While location has been important in the retail value equation (think of the old saw said about the primary driver of store success, “location, location, location”), the confluence of COVID, climate-related challenges and customer desires for more targeted assortments have brought it into the forefront of retailer consciousness.
The current resurgence of brick and mortar stores as described in Business of Fashion (paywall), didn’t just start with the wind-down of the last COVID surge, it actually dates from the MIDDLE of the first surge.
As people left cities like New York, which were hotbeds of COVID cases and stores closed, entrepreneurial retailers found other places that could be profitable. From the article in Business of Fashion:
If the lockdowns [SIC] exposed the flaws of a brick-and-mortar approach to retail, designer Nili Lotan took away the opposite lesson.
At the height of the pandemic, her namesake label’s East Hampton store was so busy that it made up for the lost revenue from her two closed stores in Manhattan.
The experience led her to invest in more stores wherever her wealthy clientele congregates: one opened in Aspen in June, another is planned for Palm Beach later this year and three more locations are in the works for 2022.
“Every store that I don’t open, I’m leaving money on the floor,” Lotan said.
In other words, shoppers, especially wealthy ones, did still want to touch and feel the products they were going to buy…they simply didn’t want to be trapped in what they perceived to be Petri dishes with no access to the outdoors.
Certainly, it doesn’t take advanced analytics to predict that wealthy New Yorkers would move from Manhattan to South Florida or the Hamptons to wait out the medical storm, but these were not the only places they went, nor were the wealthy the only ones to “get out of town.”
But where did they go? And what do they want to buy? For this, we need Location Analytics. How else would a retailer know that its customers were moving to Boise, Idaho, or from Detroit to Cape Coral, Florida?
And how else would a retailer know which of those customers had made the move, how demographics had changed on both ends of the move, and which of those customers wanted the full in-store shopping experience, vs. the variety of Omnichannel delivery methods, from pure eCommerce to BOPIS, BOPAC or BOPAL (buy online, pick up at locker)?
As RSR partner Brian Kilcourse pointed out in a recent newsletter article on Location Analytics:
“Businesses need to see people, assets, and processes in real-time—and to be able to analyze what they’ve uncovered to improve both strategic and operational decision-making.
That’s where location data and the insights that can be derived from it become really important.

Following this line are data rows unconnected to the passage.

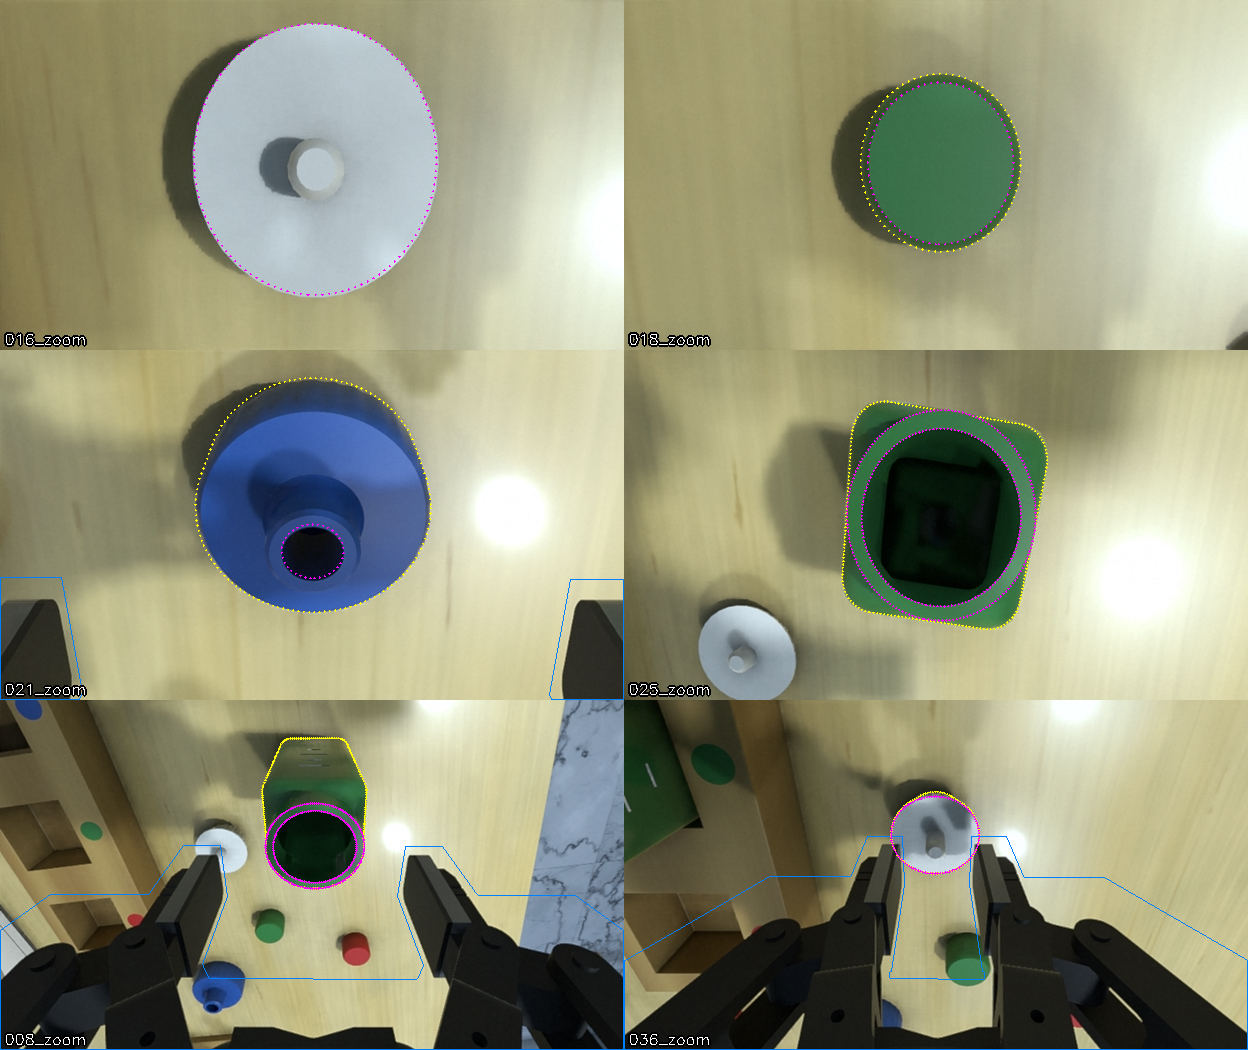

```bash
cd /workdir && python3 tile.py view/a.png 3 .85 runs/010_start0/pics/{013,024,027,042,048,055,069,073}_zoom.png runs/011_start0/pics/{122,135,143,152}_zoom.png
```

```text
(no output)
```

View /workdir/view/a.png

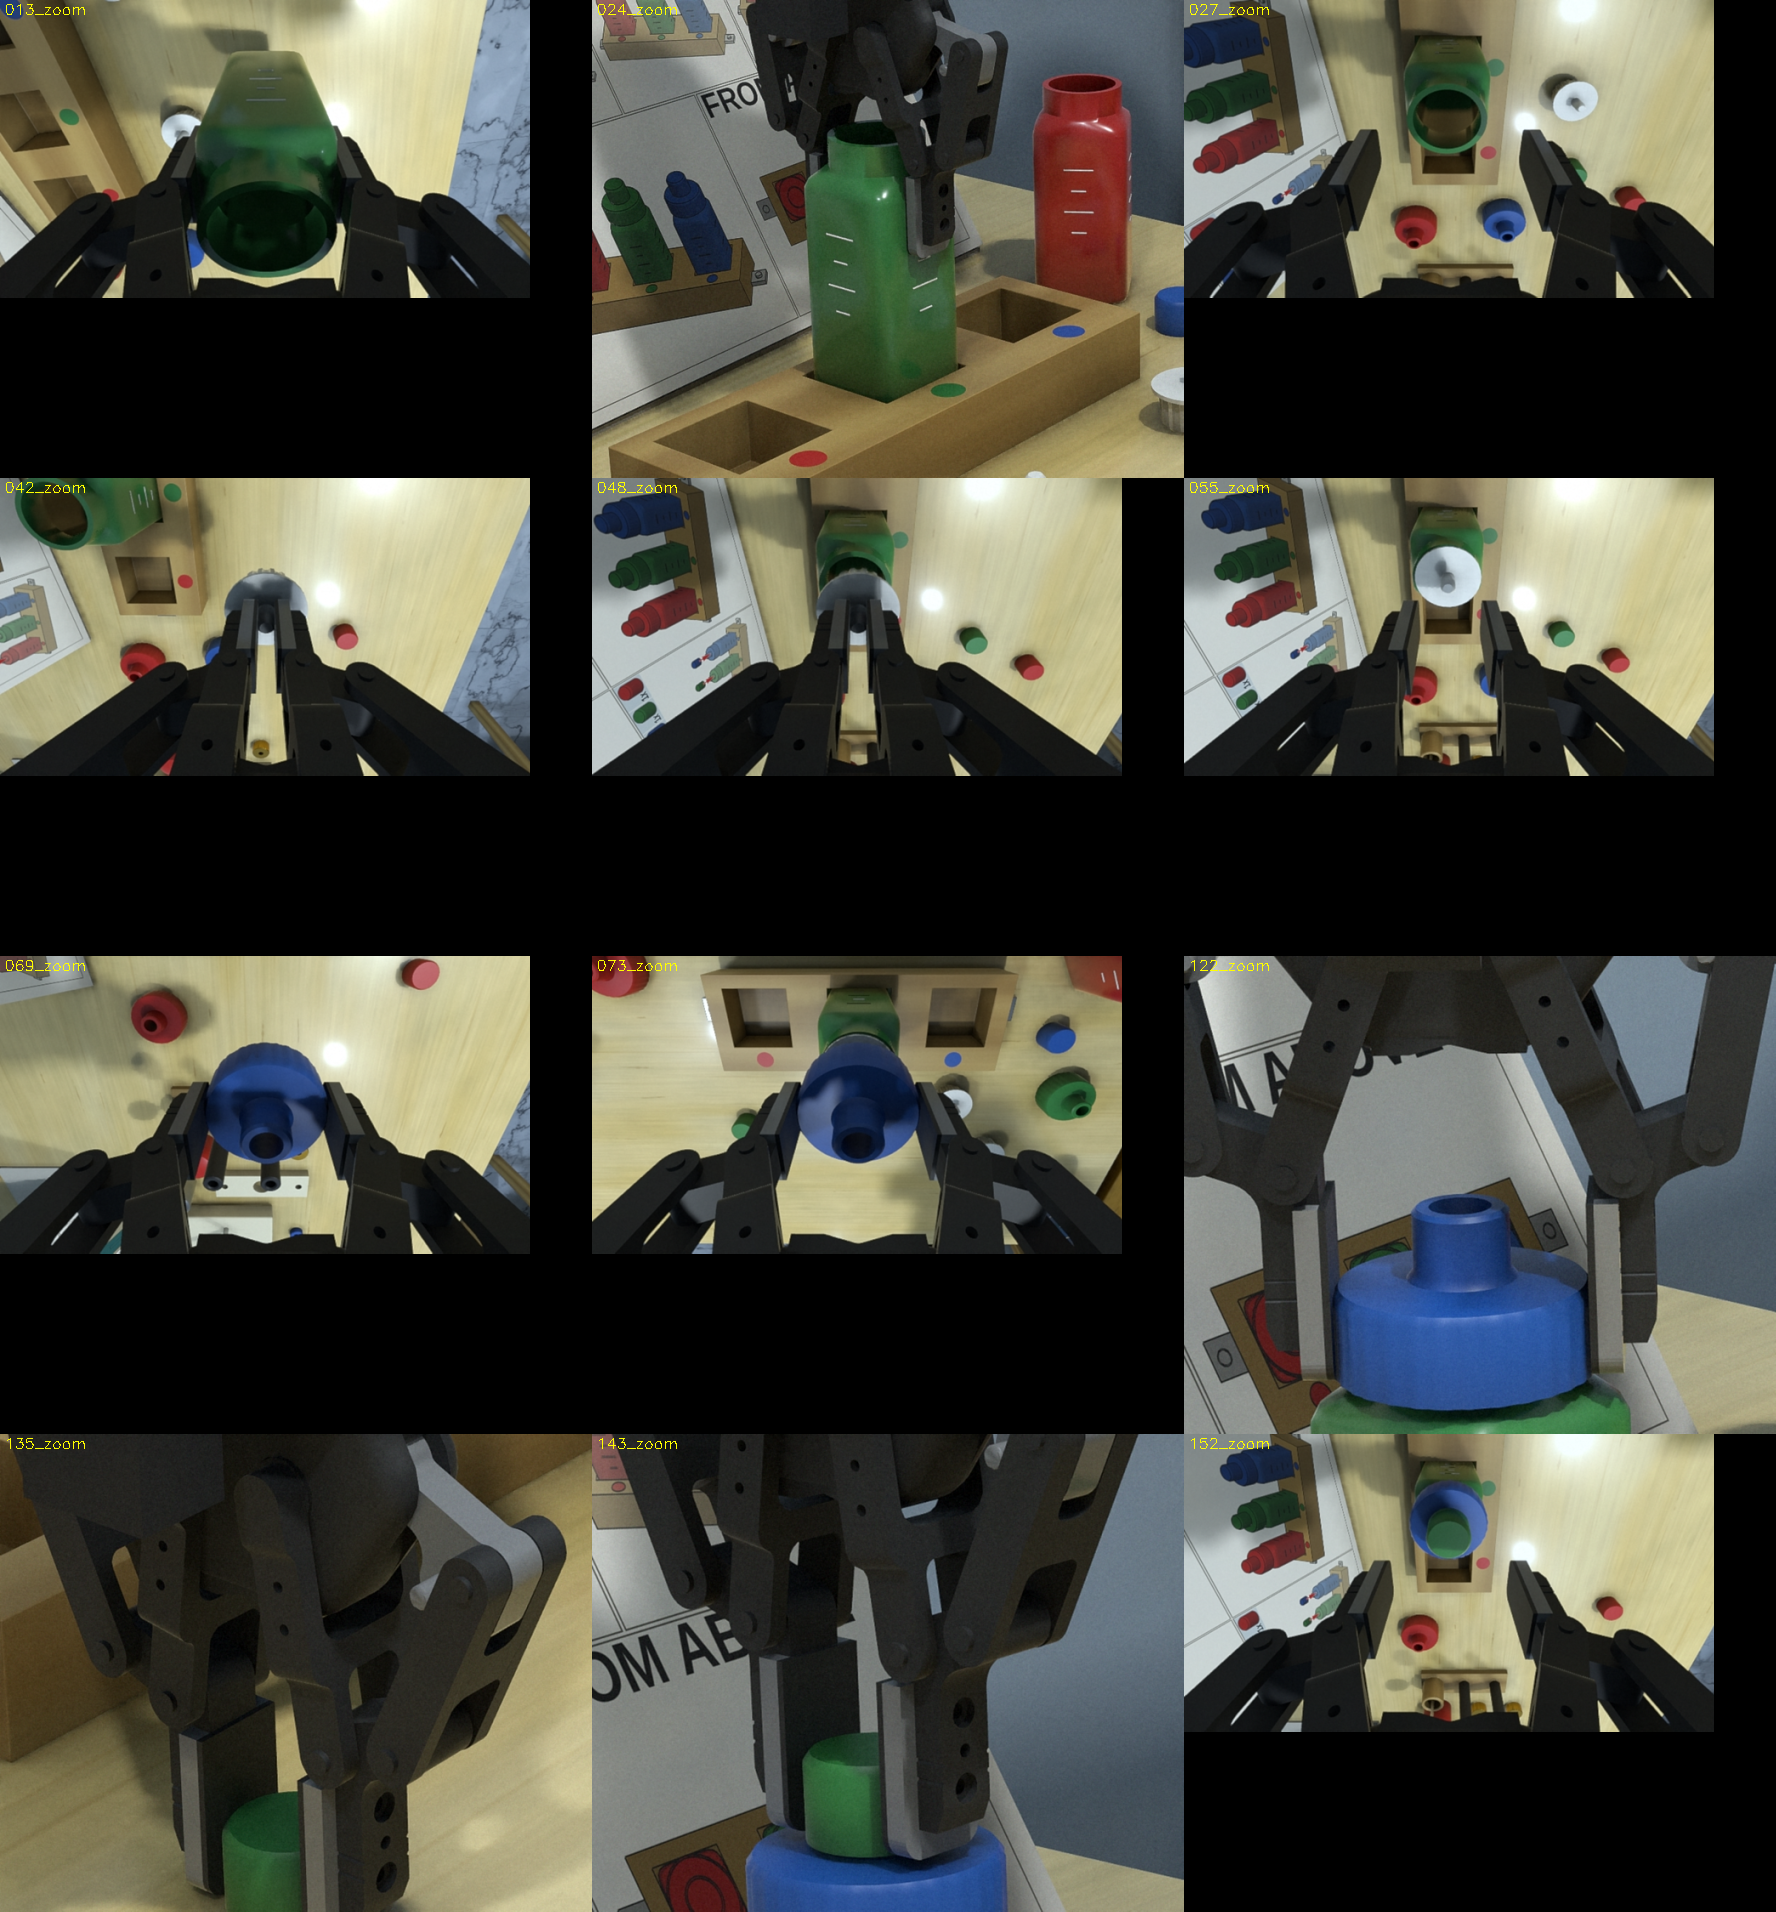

Whether you call the movement towards that kind of visibility “digital transformation”, “digital twins”, “location intelligence” or something else, the ability to capture dynamic location data from people, processes, and things, and the analytics needed to make sense of it, it has become a barrier to competition.”
To say that retailers’ understanding of the importance of location intelligence is rapidly evolving is an understatement.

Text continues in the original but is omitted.